すべてはタイミングのいたずら「あの頃、夫も多忙だし、子供達は反抗期だし、私、随分と悩んでいて」
とR子は弁解するが、不倫する人はだいたいが弁解する。あれはしかたのないこと、と自分を庇護するのだ。まあでも、すべてのタイミングがしかたのないこと、なので本当にしかたがない。
「それでS氏に相談したんだ」
「うん。Sさんも転職したばかりで、悩んでいたのよ」
なるほど。転職してR子のご主人と同僚でなくなったから、都合がよかったのか。
「からのー、10年後のコロナスワッピングかよ」
S氏もなかなかの策士というか、確信犯ではないか。
「うん、だから、私コロナに感謝しているの」
感謝しているの、じゃないよ、まったく。あきれ半分で、私はLINEを終了した。
アラフィフになって、性的に夫ないし妻に惚れ直すのは容易ではない。肉体的には衰えを隠せず、酸いも甘いも知った間柄といえば聞こえはいいけれど、秘めたものが明らかになる、もしくは、その人を失くしそうになる(亡くしそうになる)危機感でもない限り、初々しい愛おしさ、みたいなものは復活しないかもしれない。人間的には強固な絆で結ばれていても、セクシャルな行為からは遠ざかる、というか、超越してしまう。
R子の中では、10年前に起こったS氏とのささやかな不倫が凍結され、輝かしいものとして残っている。S氏の中でも、そうなのかもしれない。R子にとってS氏が、S氏にとってR子が、唯一無二の存在、とは正直思い難い。すべてはタイミングのいたずらで、特定の人じゃなくても、過ごした時間そのものは光っていたと思う。たまたまR子であり、S氏であっただけなのだ。
あの頃のときめきなんてこれっぽっちもないだろうにR子は、不倫している自分(しかたのないことに巻き込まれた自分、一時の愛欲に翻弄された自分)しか見えていなかっただろうし、S氏には、元同僚の妻に手をだしてしまった自分(思い悩む人妻を救済している自分、妻にはできない行為に溺れている自分)しか見えていない。自分勝手な者同士がうまく融合しているのが、不倫たる不倫だ。R子もS氏も、まったく離婚を視野に入れていないのだもの。それがお互い、空気でわかっているのだもの。ある意味で正しい不倫だ。

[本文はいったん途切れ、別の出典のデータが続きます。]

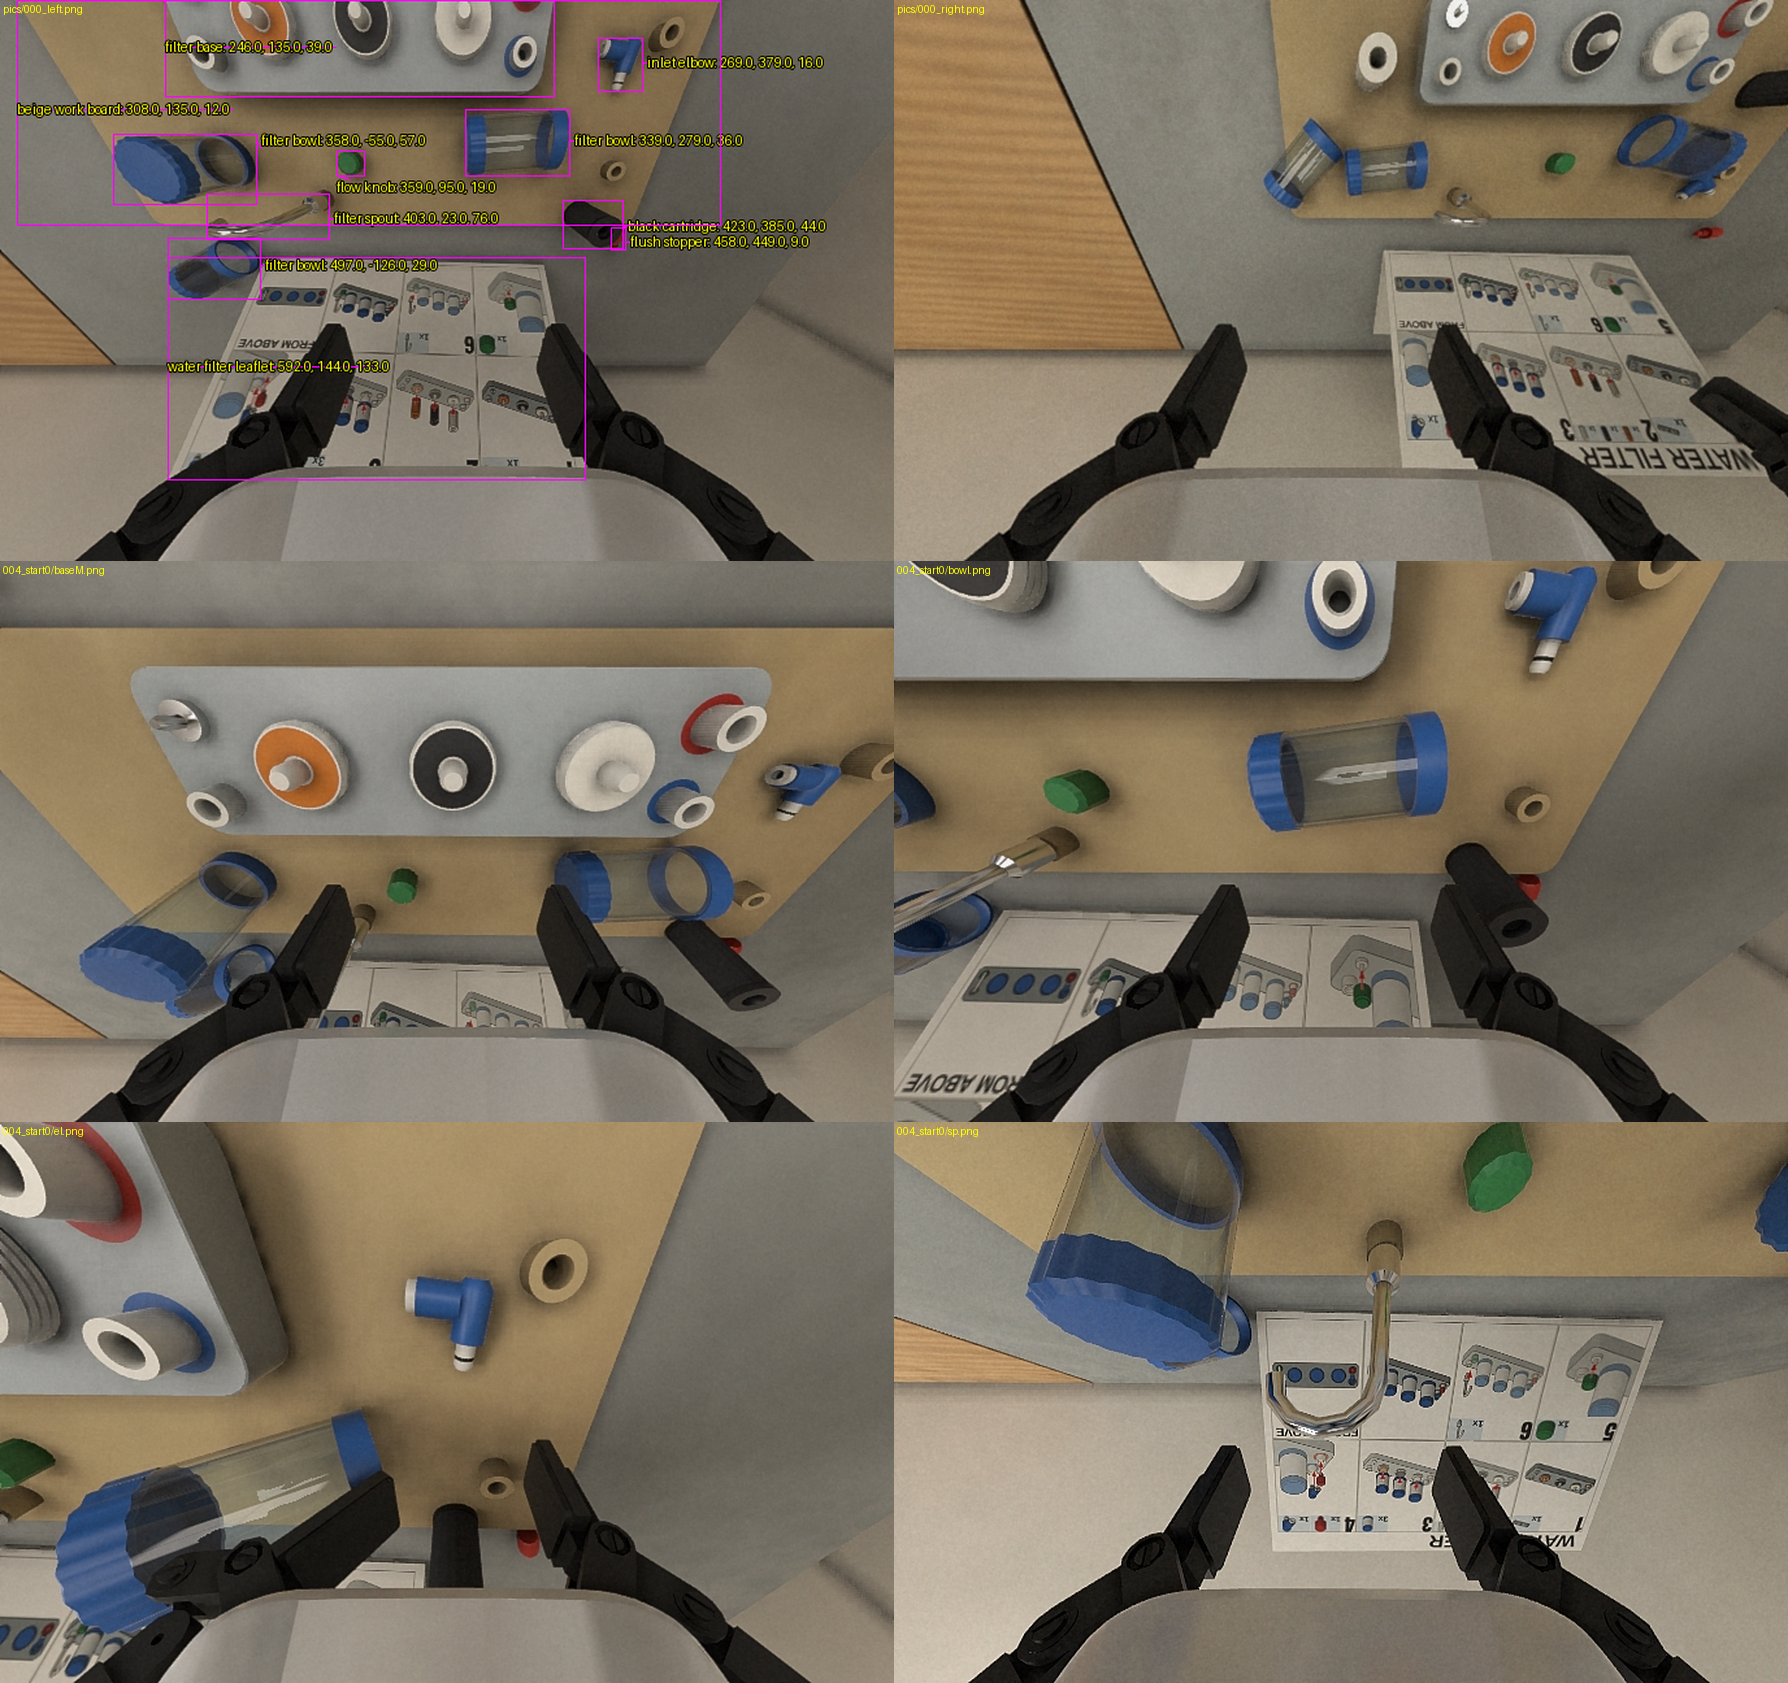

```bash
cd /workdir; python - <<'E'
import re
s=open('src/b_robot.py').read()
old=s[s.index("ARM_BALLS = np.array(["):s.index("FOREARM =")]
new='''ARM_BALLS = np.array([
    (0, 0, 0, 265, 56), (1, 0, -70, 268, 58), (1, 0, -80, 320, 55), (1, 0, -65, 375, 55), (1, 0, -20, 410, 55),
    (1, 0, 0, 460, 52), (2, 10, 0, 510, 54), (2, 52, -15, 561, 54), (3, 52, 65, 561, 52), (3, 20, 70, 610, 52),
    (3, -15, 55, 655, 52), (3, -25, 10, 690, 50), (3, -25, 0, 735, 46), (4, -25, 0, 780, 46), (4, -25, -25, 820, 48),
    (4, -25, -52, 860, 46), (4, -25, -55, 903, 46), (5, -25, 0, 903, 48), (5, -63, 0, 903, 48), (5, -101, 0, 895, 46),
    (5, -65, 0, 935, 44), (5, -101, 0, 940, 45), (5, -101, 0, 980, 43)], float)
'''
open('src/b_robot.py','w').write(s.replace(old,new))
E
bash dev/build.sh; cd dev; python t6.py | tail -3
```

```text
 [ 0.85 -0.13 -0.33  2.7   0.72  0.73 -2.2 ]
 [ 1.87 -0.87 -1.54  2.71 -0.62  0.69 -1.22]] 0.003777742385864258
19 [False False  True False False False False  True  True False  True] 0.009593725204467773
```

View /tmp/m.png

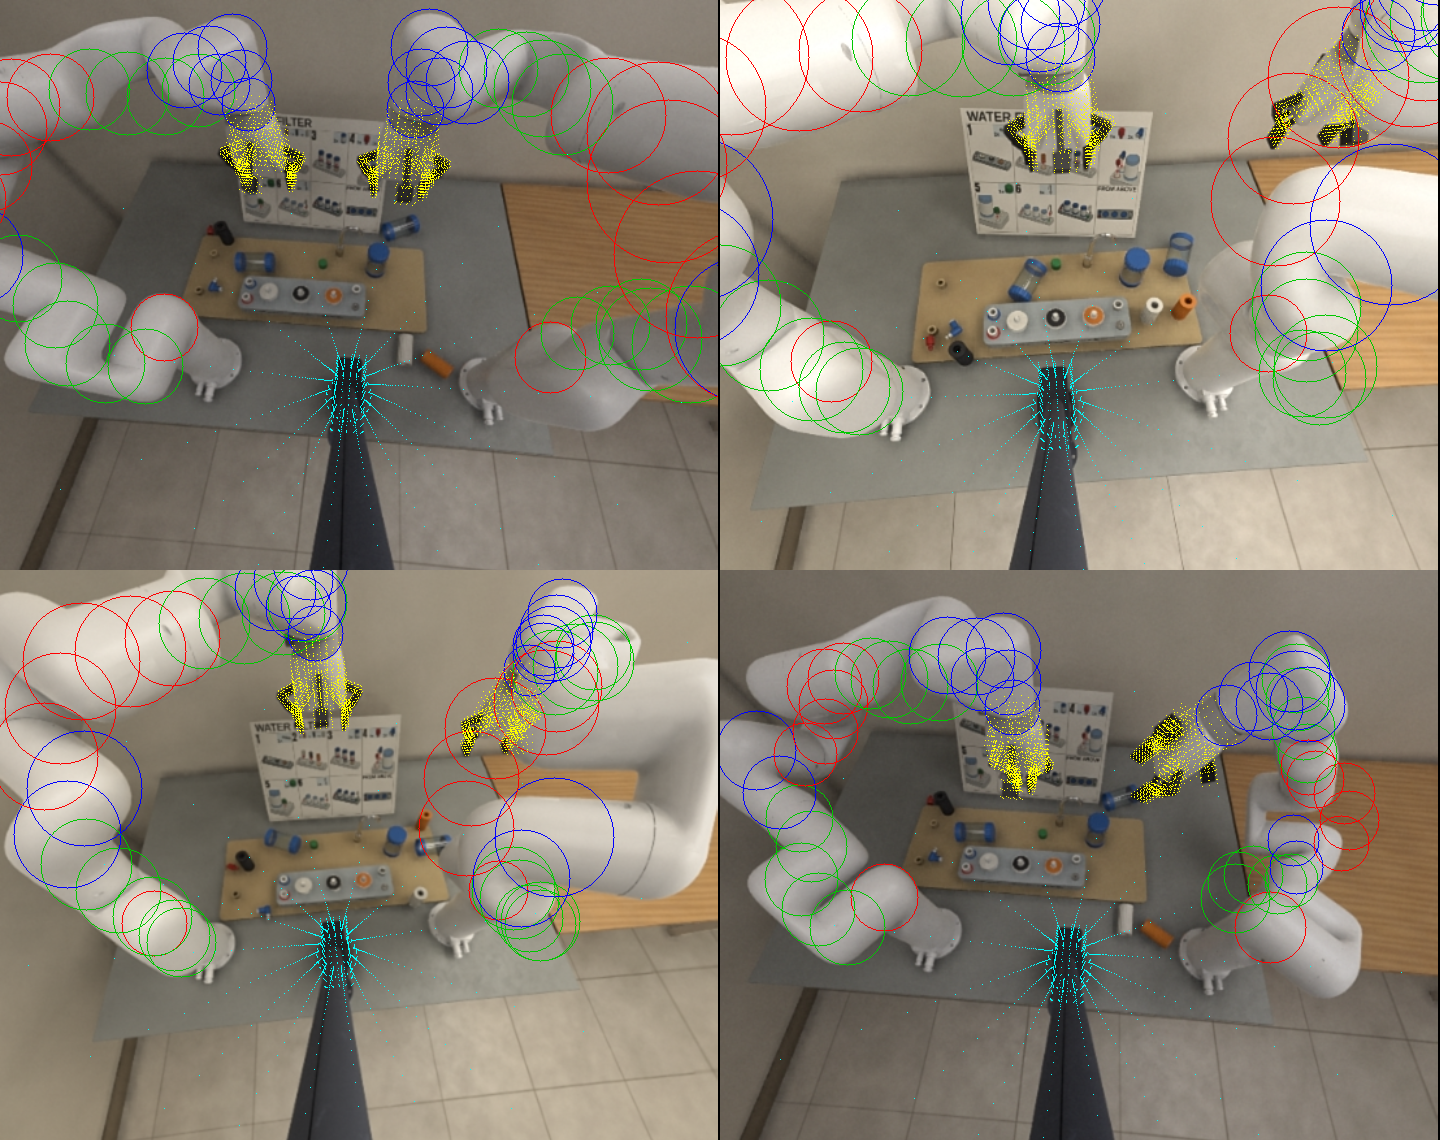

10年前よりも、R子もS氏も老けているだろうし、あの頃のときめきなんてこれっぽっちもないだろう。それでもまたR子に会いたい、やりたいと切望したS氏は、過去の自分(働き盛りだった自分、あっちの方も誇れた自分)を再び見つめてみたいと思ったのかもしれない。R子を通して、可能性を見出そうとしたのかもしれない。10年後の熟しきったR子の姿など、たぶん目に入らない(老眼も進んでいるだろうしね)。S氏にとっては、美しい思い出の中のR子なのだろう。同僚や友人の妻を奪い、乱れさせるというのに優越感を覚える男性って多いのだな。なぜか。
気の毒なのは、R子のご主人とS氏の奥様なのだが、これを機にそっちがリアルに不倫沼に落ちるのもありなのかな、と思ったりする。あるいはもともとR子のご主人とS氏の奥様がデキていた、とか。
R子と私は、それこそ10年以上は会っていない。SNSで見る写真では、貞淑な妻、という言葉がぴったりで、結婚20年にしてその雰囲気は変わらない。こんな話を暴露されてしまうと、貞淑って何だよ? とか、リアル昼顔? とか、ひとりで悶々としてしまう。
ある意味で、R子もS氏もコロナウイルスの被害者だ。コロナウイルスってヤツは、人々の生活や心を、こんなにもあぶり出してしまうのだ。